Is CSR Limited’s (ASX:CSR) Balance Sheet Strong Enough To Weather A Storm?

CSR Limited (ASX:CSR) is a small-cap stock with a market capitalization of AUD A$2.24B. While investors primarily focus on the growth potential and competitive landscape of the small-cap companies, they end up ignoring a key aspect, which could be the biggest threat to its existence: its financial health. The significance of doing due diligence on a company’s financial strength stems from the fact that over 20,000 companies go bankrupt in every quarter in the US alone. These factors make a basic understanding of a company’s financial position of utmost importance for a potential investor. Here are a few basic checks that are good enough to have a broad overview of the company’s financial strength. See our latest analysis for CSR

Does CSR generate enough cash through operations?

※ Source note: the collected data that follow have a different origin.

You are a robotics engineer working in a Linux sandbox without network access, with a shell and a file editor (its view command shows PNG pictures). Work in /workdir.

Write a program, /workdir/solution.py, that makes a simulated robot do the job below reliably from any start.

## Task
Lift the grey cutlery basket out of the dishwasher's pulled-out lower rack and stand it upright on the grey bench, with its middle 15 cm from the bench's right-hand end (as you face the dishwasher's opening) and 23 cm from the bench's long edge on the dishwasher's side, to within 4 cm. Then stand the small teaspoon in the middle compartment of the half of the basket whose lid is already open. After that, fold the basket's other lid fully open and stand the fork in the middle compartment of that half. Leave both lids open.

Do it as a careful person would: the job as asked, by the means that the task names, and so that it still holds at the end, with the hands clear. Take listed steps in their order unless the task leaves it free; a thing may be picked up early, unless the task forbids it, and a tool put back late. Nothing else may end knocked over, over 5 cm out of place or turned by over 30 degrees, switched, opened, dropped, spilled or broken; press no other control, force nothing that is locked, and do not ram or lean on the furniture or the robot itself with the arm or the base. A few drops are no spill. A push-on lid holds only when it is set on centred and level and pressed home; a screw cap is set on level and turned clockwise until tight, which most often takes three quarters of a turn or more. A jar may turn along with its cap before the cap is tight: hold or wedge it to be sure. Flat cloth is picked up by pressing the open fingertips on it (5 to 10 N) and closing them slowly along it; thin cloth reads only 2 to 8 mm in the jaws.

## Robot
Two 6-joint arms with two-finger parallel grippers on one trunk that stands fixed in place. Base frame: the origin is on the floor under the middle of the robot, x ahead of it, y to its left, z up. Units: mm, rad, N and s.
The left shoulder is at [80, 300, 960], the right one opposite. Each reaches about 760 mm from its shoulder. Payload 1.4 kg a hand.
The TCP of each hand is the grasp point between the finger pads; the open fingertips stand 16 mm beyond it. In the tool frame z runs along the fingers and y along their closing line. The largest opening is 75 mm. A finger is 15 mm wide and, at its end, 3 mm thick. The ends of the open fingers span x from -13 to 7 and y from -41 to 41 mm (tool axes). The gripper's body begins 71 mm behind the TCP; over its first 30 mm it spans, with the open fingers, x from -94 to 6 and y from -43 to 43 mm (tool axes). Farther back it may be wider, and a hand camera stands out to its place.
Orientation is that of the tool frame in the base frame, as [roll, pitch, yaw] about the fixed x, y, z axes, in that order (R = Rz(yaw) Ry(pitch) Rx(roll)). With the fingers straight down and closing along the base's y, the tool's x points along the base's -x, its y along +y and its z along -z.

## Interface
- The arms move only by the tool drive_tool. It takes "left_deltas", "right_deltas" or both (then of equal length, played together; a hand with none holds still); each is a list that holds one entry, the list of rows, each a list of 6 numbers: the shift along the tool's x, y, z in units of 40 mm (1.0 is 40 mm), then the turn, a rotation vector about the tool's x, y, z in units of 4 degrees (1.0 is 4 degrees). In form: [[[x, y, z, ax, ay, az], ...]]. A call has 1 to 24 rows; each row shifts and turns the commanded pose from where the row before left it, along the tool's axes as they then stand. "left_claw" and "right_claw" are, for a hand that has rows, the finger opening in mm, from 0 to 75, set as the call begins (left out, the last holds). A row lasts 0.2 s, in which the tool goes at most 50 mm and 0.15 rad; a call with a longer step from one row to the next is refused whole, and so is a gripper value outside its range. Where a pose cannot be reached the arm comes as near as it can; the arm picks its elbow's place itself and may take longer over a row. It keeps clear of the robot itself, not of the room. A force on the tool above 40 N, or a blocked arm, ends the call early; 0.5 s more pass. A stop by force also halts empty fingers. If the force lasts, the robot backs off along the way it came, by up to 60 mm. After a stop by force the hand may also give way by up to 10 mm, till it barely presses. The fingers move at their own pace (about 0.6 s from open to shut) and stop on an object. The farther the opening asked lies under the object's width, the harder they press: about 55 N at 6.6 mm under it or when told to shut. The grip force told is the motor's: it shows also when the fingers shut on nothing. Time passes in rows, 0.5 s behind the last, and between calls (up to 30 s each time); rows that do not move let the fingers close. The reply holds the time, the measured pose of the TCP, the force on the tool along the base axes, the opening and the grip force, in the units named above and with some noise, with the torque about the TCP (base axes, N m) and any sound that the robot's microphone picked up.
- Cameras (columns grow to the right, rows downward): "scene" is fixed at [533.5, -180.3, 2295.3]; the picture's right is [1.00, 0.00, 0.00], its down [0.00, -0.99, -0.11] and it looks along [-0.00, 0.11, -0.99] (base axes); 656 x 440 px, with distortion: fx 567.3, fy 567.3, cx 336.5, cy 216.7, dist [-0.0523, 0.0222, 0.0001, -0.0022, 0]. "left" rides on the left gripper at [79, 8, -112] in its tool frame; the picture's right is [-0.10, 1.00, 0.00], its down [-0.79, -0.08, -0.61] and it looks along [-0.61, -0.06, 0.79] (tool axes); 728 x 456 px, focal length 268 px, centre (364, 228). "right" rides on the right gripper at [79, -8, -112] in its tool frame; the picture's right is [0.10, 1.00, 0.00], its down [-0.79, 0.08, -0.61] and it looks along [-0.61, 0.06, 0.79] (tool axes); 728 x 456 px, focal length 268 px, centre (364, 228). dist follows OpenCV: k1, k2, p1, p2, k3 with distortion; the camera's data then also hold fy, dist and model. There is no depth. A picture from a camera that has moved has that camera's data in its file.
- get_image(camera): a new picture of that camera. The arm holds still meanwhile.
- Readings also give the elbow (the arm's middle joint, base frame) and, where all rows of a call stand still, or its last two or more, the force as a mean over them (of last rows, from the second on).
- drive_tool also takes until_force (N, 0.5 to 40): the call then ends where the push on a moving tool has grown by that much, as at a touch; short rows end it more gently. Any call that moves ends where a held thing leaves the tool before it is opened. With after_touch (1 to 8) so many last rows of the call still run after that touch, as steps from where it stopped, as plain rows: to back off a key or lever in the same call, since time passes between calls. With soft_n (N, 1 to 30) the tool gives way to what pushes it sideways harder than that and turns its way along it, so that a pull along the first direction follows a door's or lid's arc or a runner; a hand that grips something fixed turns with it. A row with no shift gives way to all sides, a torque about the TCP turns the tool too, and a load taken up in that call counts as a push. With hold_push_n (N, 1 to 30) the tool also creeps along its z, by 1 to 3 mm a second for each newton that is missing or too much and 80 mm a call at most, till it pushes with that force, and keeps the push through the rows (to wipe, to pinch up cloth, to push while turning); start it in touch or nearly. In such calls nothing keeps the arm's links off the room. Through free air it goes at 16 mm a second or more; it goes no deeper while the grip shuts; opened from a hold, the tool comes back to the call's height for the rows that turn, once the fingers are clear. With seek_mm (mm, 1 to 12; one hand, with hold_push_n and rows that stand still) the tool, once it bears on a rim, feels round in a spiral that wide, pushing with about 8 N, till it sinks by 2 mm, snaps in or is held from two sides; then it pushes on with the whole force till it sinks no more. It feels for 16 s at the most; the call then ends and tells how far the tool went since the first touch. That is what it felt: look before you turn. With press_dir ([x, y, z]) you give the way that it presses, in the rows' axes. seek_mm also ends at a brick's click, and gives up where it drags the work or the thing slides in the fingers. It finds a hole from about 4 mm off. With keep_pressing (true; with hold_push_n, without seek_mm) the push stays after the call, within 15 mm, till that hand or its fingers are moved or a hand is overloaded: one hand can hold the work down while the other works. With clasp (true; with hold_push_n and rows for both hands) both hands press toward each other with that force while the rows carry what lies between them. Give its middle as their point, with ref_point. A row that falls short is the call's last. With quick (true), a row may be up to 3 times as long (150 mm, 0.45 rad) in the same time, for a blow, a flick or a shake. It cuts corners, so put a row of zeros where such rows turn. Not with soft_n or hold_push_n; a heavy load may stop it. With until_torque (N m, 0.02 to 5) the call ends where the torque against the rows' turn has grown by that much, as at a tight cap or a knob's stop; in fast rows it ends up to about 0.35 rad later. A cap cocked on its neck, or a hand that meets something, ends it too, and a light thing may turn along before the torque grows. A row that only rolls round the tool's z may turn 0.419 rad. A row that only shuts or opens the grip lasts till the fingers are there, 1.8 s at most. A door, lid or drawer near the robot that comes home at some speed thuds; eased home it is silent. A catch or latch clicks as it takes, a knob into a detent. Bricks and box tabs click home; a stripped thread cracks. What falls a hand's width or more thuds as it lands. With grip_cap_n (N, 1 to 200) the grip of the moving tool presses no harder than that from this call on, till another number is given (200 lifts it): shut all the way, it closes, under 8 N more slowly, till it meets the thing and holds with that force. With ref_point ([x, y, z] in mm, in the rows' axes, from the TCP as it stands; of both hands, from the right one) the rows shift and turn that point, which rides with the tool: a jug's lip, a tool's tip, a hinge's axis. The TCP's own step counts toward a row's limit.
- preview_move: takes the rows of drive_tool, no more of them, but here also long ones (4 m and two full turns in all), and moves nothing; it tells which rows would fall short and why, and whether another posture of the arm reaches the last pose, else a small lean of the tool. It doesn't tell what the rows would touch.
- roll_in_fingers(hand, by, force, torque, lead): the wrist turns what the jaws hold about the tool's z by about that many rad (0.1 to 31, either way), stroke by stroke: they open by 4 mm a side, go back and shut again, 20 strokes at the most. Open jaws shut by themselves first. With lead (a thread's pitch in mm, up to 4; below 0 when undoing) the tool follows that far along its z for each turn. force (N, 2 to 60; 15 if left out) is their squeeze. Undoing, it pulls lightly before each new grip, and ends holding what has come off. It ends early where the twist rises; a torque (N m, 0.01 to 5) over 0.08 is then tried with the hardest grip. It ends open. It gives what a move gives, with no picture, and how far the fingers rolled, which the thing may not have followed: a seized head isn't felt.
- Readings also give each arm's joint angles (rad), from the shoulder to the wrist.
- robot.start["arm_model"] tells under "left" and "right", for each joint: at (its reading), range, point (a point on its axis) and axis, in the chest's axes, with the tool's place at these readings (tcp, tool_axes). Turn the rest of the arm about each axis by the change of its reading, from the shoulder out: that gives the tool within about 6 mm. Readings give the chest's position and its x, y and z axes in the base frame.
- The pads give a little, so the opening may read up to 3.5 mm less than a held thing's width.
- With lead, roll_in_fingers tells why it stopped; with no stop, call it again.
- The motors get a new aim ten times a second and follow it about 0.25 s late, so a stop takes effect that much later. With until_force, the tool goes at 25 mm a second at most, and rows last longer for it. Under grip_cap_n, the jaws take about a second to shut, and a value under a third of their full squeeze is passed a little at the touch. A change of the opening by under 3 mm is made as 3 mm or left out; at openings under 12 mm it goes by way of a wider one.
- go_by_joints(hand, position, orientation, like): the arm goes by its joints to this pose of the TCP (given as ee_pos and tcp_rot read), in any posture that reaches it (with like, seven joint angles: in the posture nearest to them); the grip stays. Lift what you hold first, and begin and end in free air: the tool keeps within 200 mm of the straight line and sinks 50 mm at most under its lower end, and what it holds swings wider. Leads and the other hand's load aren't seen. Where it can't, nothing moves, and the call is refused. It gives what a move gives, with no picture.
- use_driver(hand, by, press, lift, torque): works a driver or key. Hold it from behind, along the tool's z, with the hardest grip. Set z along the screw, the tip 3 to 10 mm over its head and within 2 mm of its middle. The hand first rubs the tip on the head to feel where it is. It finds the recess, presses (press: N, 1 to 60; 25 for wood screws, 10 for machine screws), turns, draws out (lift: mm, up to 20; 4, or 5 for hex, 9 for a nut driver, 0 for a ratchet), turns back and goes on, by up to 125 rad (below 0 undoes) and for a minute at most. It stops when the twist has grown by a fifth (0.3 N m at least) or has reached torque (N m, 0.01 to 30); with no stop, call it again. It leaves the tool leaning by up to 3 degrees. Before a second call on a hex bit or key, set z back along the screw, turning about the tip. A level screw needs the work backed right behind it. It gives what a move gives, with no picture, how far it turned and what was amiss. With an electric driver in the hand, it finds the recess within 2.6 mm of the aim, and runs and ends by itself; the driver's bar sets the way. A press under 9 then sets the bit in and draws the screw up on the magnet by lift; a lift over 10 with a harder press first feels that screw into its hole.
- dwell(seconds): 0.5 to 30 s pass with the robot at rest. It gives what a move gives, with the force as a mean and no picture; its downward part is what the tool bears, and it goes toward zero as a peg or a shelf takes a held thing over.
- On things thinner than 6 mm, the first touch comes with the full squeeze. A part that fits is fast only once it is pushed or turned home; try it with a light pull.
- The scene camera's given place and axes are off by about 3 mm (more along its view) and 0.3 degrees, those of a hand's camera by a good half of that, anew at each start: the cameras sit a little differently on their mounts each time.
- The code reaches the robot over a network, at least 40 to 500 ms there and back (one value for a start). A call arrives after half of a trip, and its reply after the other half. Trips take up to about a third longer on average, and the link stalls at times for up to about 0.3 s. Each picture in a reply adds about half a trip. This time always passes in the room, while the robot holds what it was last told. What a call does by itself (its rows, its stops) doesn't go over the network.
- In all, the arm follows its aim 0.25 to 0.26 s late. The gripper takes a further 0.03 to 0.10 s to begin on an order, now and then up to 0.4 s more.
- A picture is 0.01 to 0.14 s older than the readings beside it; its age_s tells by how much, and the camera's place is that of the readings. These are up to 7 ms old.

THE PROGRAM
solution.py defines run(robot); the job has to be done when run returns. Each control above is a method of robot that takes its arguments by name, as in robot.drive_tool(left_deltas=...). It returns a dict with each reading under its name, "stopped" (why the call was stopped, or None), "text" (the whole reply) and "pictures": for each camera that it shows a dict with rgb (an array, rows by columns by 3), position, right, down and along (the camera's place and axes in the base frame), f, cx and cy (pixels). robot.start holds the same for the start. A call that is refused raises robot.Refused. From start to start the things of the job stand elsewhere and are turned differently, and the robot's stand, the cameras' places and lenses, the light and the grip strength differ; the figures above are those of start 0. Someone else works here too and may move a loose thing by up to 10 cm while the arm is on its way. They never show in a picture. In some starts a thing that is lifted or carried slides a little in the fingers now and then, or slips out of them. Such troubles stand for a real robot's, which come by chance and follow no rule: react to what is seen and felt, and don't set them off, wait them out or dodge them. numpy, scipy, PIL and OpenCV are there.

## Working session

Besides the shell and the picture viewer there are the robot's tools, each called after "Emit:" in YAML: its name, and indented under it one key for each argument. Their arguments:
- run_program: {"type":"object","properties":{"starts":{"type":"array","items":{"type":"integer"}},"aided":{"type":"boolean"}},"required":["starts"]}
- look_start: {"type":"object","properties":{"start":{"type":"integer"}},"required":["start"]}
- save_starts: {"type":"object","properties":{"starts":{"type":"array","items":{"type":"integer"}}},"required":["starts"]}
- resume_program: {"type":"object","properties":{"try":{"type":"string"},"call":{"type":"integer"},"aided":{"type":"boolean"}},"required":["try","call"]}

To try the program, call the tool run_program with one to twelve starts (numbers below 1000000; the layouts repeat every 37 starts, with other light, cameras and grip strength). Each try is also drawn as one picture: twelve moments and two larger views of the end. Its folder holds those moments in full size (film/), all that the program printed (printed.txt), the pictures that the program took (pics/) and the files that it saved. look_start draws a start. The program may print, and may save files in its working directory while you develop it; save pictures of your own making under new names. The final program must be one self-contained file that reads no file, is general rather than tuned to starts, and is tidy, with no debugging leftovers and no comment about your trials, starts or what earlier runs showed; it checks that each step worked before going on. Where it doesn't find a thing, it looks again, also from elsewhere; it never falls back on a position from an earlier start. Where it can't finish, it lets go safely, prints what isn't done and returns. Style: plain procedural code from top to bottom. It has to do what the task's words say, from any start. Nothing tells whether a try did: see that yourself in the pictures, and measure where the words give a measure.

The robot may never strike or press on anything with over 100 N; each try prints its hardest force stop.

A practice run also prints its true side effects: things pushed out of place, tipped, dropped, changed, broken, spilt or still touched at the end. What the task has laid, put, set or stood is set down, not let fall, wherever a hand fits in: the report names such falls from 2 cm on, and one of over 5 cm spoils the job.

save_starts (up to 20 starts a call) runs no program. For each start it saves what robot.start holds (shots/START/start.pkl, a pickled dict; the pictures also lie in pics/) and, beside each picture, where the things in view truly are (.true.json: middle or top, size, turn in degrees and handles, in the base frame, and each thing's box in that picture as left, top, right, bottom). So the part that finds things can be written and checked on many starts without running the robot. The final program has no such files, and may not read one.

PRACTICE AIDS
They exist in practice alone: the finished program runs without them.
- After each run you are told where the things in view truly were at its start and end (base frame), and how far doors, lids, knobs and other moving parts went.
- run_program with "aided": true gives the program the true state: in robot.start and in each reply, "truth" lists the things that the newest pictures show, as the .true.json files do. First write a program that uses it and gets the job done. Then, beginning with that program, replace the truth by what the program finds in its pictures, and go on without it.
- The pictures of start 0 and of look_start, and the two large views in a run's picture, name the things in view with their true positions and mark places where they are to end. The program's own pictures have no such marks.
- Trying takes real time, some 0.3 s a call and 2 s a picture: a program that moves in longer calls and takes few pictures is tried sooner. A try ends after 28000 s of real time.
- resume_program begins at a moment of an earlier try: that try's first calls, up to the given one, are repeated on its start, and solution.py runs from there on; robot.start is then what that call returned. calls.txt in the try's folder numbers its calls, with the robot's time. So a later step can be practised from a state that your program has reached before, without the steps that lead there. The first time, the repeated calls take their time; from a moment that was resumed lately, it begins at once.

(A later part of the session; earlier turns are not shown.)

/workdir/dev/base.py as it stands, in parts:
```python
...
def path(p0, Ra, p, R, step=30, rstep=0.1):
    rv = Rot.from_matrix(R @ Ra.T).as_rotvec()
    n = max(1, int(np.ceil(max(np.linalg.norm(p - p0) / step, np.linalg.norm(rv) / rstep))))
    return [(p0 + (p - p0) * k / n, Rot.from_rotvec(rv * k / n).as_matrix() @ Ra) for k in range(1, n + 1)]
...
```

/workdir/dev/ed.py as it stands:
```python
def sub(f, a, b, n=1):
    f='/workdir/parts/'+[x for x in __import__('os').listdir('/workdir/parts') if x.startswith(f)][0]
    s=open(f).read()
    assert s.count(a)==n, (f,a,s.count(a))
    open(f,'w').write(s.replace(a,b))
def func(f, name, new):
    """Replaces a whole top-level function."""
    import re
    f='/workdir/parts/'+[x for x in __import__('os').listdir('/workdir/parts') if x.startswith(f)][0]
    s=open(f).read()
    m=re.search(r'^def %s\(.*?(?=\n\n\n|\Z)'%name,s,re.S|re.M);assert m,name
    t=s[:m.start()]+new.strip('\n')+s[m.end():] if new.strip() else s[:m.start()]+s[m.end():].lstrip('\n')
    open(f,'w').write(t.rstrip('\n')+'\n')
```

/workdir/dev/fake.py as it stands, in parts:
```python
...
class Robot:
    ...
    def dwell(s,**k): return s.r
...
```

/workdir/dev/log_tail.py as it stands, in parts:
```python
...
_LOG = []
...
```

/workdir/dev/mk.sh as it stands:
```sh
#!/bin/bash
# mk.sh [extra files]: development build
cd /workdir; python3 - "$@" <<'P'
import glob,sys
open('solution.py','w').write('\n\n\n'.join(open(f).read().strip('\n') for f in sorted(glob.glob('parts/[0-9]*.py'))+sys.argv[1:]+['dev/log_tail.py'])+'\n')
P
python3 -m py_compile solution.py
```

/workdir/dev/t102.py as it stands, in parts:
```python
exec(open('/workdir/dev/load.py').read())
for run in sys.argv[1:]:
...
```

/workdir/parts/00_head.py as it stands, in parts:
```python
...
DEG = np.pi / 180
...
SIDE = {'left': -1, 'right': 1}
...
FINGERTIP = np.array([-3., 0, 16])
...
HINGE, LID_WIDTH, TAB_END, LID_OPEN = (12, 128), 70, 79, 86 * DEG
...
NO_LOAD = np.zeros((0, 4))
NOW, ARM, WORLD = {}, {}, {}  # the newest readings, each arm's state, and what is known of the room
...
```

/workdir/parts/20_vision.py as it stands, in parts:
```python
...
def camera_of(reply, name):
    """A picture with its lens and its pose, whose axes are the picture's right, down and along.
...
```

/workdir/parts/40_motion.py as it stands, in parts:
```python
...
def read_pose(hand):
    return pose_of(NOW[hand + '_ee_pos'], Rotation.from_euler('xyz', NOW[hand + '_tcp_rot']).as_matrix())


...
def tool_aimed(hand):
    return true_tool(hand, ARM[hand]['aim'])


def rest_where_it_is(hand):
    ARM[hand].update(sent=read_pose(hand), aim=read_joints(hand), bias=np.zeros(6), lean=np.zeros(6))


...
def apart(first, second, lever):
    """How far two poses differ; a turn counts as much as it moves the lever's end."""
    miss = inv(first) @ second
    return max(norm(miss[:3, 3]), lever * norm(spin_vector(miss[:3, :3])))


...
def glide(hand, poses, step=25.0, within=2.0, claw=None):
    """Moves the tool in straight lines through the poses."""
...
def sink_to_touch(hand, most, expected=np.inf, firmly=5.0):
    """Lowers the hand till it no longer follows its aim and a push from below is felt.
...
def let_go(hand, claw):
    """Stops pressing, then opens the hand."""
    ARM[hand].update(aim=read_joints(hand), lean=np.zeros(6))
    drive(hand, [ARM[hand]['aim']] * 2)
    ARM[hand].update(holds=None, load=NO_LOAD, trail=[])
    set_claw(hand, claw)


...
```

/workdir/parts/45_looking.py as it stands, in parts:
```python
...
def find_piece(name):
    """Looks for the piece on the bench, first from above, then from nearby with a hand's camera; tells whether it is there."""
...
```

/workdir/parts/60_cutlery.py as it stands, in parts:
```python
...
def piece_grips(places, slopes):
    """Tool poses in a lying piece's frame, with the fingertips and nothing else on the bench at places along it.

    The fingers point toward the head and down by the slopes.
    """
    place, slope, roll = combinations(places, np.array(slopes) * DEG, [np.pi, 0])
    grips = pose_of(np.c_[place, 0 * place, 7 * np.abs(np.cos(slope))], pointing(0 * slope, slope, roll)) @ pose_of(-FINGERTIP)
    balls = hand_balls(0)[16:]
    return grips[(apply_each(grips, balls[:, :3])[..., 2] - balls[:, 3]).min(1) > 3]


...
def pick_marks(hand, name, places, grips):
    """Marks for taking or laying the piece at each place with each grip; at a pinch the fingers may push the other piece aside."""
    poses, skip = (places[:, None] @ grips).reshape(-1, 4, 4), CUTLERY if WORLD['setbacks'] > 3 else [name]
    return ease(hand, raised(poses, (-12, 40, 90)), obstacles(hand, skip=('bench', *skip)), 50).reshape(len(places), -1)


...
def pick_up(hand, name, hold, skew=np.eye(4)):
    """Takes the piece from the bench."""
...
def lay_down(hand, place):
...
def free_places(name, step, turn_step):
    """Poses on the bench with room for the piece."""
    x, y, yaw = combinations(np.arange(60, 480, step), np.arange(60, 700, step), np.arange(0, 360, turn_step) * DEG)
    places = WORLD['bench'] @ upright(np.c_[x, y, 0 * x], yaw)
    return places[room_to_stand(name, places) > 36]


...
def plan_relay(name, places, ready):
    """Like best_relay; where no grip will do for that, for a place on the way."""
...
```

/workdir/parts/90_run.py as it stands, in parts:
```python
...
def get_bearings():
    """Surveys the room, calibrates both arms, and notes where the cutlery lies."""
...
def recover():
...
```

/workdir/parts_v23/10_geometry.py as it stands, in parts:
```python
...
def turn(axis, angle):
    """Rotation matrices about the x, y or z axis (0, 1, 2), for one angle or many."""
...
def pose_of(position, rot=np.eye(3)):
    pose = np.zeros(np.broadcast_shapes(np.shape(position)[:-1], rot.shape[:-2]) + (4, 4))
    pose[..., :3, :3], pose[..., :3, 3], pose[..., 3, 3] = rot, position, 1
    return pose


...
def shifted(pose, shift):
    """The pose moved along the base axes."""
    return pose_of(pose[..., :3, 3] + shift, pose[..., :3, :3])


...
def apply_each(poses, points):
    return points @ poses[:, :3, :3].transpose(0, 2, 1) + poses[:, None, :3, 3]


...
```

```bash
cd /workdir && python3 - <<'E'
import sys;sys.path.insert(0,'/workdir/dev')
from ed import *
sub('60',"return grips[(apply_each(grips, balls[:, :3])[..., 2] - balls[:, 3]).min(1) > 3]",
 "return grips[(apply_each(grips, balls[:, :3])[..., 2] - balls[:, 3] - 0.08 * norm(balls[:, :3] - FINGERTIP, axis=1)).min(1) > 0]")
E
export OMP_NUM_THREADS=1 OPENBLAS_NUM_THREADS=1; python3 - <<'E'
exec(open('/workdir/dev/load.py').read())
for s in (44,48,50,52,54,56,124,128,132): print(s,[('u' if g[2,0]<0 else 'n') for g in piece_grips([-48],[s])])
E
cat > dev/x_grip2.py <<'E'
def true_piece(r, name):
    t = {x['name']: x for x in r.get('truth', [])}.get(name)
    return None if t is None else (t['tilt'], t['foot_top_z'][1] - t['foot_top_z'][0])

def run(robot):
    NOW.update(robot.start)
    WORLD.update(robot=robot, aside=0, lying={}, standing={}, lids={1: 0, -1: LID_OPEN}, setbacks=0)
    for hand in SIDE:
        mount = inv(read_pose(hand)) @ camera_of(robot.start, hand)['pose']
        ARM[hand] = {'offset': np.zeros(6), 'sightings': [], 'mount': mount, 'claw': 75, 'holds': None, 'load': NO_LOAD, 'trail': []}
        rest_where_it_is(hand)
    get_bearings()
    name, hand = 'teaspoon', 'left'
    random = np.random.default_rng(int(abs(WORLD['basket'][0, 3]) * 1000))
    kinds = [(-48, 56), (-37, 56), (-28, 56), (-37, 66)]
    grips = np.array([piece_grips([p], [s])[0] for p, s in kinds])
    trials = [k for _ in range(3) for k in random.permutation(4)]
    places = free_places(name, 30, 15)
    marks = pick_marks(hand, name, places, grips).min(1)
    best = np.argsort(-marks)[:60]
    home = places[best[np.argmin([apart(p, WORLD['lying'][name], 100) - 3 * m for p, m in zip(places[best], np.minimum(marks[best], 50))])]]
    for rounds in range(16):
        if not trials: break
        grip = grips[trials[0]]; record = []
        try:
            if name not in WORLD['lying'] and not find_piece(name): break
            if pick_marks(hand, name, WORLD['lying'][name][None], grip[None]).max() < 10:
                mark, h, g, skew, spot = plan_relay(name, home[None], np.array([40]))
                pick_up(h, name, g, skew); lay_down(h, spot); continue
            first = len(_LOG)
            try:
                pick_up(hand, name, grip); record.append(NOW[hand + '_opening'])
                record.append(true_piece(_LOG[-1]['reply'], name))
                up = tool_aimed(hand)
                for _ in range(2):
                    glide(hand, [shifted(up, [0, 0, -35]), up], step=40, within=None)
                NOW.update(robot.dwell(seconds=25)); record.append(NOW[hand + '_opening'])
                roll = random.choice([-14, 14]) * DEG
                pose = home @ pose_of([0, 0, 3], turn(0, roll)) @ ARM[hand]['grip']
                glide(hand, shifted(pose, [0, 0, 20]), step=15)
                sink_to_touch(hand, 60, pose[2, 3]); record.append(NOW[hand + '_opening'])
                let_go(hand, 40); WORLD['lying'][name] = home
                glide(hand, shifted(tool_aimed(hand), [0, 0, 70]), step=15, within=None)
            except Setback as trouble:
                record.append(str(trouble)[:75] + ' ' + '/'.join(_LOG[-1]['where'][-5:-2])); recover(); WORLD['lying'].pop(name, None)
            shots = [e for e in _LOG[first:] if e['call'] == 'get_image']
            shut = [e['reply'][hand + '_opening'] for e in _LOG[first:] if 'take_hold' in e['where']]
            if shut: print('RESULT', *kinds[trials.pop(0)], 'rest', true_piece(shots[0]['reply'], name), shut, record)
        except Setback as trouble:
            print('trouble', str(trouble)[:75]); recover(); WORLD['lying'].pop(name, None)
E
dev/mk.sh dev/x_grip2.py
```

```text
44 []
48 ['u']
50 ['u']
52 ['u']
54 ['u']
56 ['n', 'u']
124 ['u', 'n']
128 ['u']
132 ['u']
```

ASX:CSR Historical Debt Nov 20th 17
ASX:CSR Historical Debt Nov 20th 17

There are many headwinds that come unannounced, such as natural disasters and political turmoil, which can challenge a small business and its ability to adapt and recover. These catastrophes does not mean the company can stop servicing its debt obligations. We can test the impact of these adverse events by looking at whether cash from its current operations can pay back its current debt obligations. CSR’s recent operating cash flow exceeded its debt obligations within the past year, which means CSR generates enough money in a year through its operations to pay off its near-term debt. Hence, debt poses a virtually insignificant risk for the company. This reflects proper cash and debt management by the company – great news for both debtholders and shareholders.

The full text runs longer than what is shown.